Rules for computing derivatives.

1) Let $f=c_1 f_1+c_2f_2+...+c_nf_n.$ Then $f'=c_1f'_1+c_2f'_2+...+c_nf'_n.$

2) Let $f=f_1\cdot f_2.$ Then $f'=f'_1f_2+f_1f'_2.$

3) If $f=f_1/f_2,$ then $f'=\frac{f'_1f_2-f'_2f_1}{f_2^2}.$

4) If the function $y=f(x)$ has a derivative at the point $x_0,$ and the function $z=g(y) $ has a derivative at the point $y_0=f(x_0),$ then the composite function $z=\varphi(x)=g(f(x)),$ also has a derivative at $x_0,$ and $\varphi'(x_0)=g'(y_0)f'(x_0).$

Examples.

Find the derivative of the function $y(x)$.

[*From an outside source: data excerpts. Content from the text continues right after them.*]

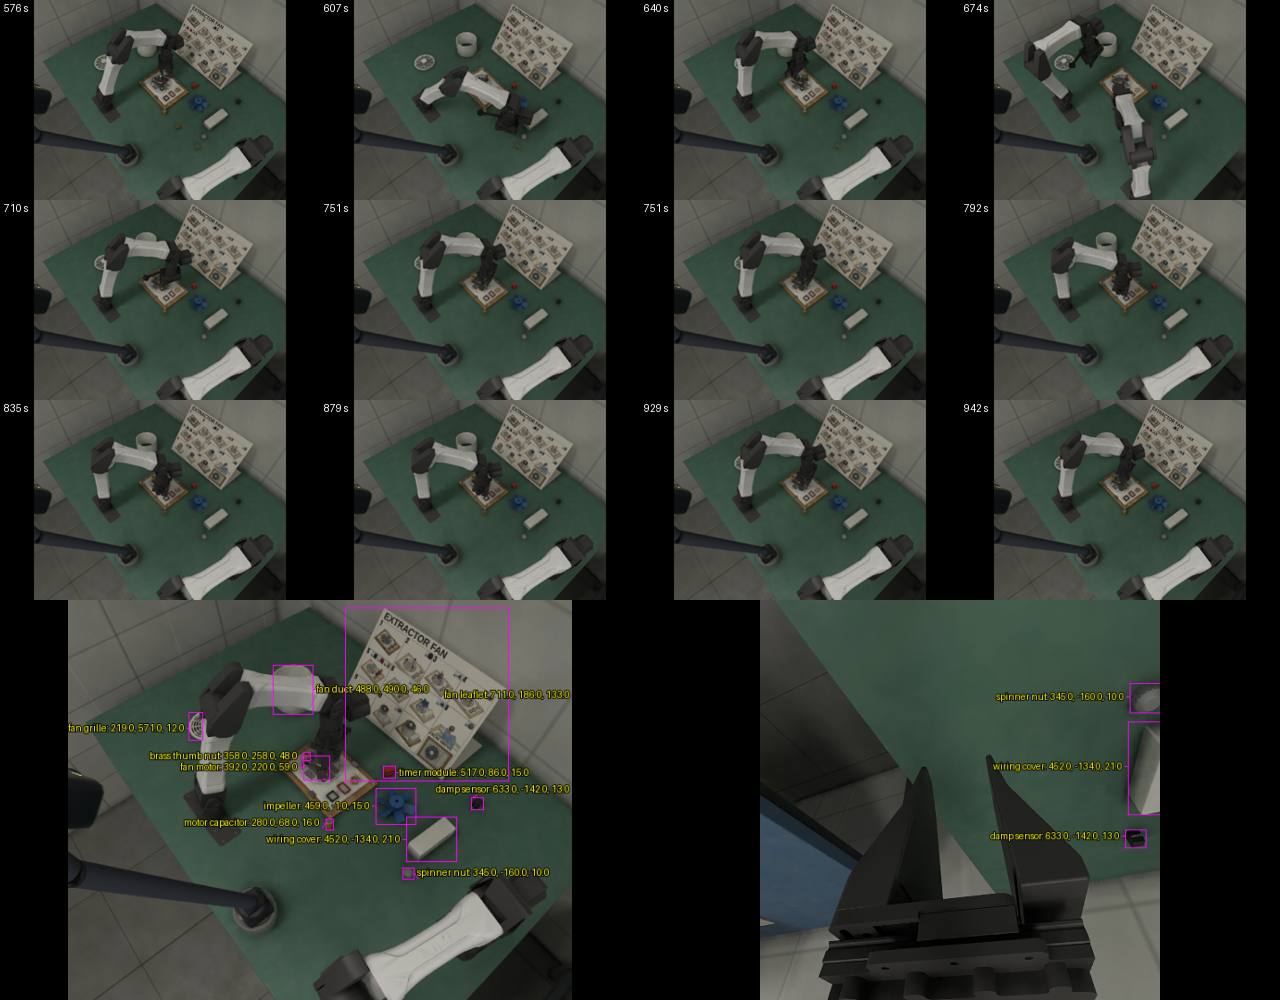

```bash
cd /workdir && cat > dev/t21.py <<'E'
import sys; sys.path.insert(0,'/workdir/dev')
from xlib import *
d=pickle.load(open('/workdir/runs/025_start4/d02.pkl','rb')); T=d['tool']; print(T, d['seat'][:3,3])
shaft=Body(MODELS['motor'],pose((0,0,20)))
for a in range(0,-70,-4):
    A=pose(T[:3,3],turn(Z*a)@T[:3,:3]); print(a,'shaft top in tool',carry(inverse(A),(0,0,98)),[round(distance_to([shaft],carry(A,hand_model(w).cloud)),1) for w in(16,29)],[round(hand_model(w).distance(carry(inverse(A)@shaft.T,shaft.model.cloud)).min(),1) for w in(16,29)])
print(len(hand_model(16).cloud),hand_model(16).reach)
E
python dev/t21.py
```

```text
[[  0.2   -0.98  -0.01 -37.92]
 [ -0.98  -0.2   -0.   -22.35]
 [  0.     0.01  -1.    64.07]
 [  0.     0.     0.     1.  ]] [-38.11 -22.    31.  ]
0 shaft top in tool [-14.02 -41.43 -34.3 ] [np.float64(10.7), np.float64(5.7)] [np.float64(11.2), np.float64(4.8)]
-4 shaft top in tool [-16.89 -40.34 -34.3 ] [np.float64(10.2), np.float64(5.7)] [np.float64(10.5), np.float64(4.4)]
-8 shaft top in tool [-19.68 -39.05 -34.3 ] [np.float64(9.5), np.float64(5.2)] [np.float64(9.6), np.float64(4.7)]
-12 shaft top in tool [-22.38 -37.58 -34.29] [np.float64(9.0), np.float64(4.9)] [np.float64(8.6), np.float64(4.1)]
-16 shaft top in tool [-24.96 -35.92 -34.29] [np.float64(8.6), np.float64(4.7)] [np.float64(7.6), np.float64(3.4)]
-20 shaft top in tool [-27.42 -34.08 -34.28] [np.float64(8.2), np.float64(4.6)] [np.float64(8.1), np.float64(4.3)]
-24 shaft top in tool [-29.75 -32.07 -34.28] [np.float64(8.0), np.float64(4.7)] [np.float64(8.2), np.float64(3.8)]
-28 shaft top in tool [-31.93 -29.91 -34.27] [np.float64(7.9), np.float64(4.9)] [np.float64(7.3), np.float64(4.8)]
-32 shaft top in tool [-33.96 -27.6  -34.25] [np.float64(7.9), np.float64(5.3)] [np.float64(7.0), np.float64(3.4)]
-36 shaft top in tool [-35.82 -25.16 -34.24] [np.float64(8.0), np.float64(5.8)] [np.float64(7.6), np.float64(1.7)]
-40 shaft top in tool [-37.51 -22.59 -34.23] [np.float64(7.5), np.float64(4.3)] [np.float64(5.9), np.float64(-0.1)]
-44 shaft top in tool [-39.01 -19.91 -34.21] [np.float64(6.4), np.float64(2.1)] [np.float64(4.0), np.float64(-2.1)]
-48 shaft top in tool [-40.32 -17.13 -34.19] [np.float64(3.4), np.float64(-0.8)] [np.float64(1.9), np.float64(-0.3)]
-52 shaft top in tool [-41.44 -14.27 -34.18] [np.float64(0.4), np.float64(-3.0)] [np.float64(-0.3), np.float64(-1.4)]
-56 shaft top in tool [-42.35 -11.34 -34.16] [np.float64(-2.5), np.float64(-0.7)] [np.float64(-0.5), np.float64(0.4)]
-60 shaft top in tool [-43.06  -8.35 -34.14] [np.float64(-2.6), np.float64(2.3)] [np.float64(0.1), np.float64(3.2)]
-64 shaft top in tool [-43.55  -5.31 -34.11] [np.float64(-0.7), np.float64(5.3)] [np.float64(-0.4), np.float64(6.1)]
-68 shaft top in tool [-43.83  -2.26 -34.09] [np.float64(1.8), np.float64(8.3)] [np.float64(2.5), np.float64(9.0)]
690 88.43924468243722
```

1) $y = x^3 + x^2 + x + 1$

Solution.

$y'=3x^2+2x+1.$

2) ${ y=7x^{13}+13x^{-7}}$

Solution.

$y'=7\cdot 13x^{12}+13({-7})x^{-8}=91x^{12}-91x^{-8}=91(x^{12}-x^{-8}).$

3) ${y=\frac{x^2-5x+6}{x^2+x+7}}$

Solution.

$$y'=\frac{(x^2-5x+6)'(x^2+x+7)-(x^2+x+7)'(x^2-5x+6)}{(x^2+x+7)^2}=$$ $$=\frac{(2x-5)(x^2+x+7)-(2x+1)(x^2-5x+6)}{(x^2+x+7)^2}=$$ $$\frac{2x^3+2x^2+14x-5x^2-5x-35-2x^3+10x^2-12x-x^2+5x-6}{(x^2+x+7)^2}=$$ $$=\frac{6x^2+2x-41}{(x^2+x+7)^2}.$$

4) ${y=(x+1)tg x;}$

Solution.

$y'=(x+1)'tg x+(x+1)(tg x)'=tg x+\frac{x+1}{\cos^2 x};$

5) ${ y=(a+bx)^\alpha}$

Solution.

$y'=\alpha(a+bx)^{\alpha-1}(a+bx)'=$ $\alpha(a+bx)^{\alpha-1}b;$

6) ${y=\sqrt[3]{\frac{1-x^3}{1+x^3}}.}$

Solution.

$$y'=\frac{1}{3}\left(\frac{1-x^3}{1+x^3}\right)^{-\frac{2}{3}}\frac{(-3x^2)(1+x^3)-3x^2(1-x^3)}{(1+x^3)^2}$$

7) ${y=\ln\ln(x/2)}$

Solution.

$$y'=\frac{1}{\ln(x/2)}\cdot(\ln(x/2))'=\frac{1}{\ln(x/2)}\cdot\frac{2}{x}\cdot\frac{1}{2}=\frac{1}{x\log(x/2)}.$$

8) $y=\ln\frac{x^2+a}{\sqrt{x^4+b^2}}+\frac{a}{b}arctg\frac{x^2}{b}$

Solution.

$$y'=\frac{\sqrt{x^4+b^2}}{x^2+a}\cdot\left(\frac{x^2+a}{\sqrt{x^4+b^2}}\right)'+\frac{a}{b}\frac{1}{1+\frac{x^4}{b^2}}\cdot\left(\frac{x^2}{b}\right)'=$$

$$\frac{\sqrt{x^4+b^2}}{x^2+a}\cdot\frac{2x\sqrt{x^4+b^2}-1/2(x^4+b^2)^{-1/2}\cdot4x^3(x^2+a)}{x^4+b^2}+\frac{a}{b}\frac{1}{1+\frac{x^4}{b^2}}\cdot\frac{2x}{b}=$$

$$=\frac{2x(x^4+b^2)-2x^3(x^2+a)+2xa(x^2+a)}{(x^2+a)(x^4+b^2)}=\frac{2x(a^2+b^2)}{(x^2+a)(x^4+b^2)}.$$

9) ${y=x^x}$

Solution.

$y'=(x^x)'=(e^{\ln x^x})'=(e^{x\ln x})'=e^{x\ln x}(x\ln x)'=e^{x\ln x}(\ln x+x\cdot\frac{1}{x})=$ $=x^x(\ln x+1).$

10) ${y=\log_x 7}$

Solution.

$$y'=(\log_x 7)'=\left(\frac{1}{\log_7 x}\right)'=(\log_7^{-1} x)'=-\log_7^{-2}x\cdot\frac{1}{x\ln 7}=$$

$$-\frac{1}{(\frac{\ln x}{\ln 7})^2}\cdot\frac{1}{x\ln 7}=-\frac{1}{x\ln x\cdot\frac{\ln x}{\ln 7}}=-\frac{1}{x\ln x\log_7 x}.$$

The derivative of a function defined parametrically.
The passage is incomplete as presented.